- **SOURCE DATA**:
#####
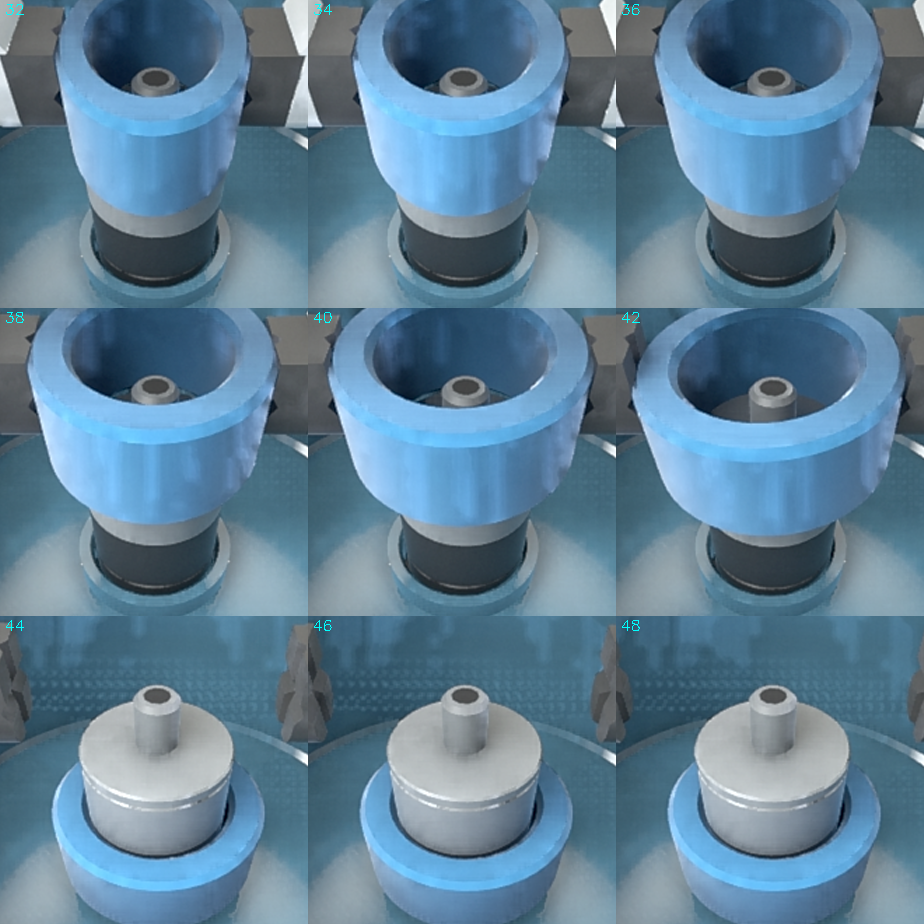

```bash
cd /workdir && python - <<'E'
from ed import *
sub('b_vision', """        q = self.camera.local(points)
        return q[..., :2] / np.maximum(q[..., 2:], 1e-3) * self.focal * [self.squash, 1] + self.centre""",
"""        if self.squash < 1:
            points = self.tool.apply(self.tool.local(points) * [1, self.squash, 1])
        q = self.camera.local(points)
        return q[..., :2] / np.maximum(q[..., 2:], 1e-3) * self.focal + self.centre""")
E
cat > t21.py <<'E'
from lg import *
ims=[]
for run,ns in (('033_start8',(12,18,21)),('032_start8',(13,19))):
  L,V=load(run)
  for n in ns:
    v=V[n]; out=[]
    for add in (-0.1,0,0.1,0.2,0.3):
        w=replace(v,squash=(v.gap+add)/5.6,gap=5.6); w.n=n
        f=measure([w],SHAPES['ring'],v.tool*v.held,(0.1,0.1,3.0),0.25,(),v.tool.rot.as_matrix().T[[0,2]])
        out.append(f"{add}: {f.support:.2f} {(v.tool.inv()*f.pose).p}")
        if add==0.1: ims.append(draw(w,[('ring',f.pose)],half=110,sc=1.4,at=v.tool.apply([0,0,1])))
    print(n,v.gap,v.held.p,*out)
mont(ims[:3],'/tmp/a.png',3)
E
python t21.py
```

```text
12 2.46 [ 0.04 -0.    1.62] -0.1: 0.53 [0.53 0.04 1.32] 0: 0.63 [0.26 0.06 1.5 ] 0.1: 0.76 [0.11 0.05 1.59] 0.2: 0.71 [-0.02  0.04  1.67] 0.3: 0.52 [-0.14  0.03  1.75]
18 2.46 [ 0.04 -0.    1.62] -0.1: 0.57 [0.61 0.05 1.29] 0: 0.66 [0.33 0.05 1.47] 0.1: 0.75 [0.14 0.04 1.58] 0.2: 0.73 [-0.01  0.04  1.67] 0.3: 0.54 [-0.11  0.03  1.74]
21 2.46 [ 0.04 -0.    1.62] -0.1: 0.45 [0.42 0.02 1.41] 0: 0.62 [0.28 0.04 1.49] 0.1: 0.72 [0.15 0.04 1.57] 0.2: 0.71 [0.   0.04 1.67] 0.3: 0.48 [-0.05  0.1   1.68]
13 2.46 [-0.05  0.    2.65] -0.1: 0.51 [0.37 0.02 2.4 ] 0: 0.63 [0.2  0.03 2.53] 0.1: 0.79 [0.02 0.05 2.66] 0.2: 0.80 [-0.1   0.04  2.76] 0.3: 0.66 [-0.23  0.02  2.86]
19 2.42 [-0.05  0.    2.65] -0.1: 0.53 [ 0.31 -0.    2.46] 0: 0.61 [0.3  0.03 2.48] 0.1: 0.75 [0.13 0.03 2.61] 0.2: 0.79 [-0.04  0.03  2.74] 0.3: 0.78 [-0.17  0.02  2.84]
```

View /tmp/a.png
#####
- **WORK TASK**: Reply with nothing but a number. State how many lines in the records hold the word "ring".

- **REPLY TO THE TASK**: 2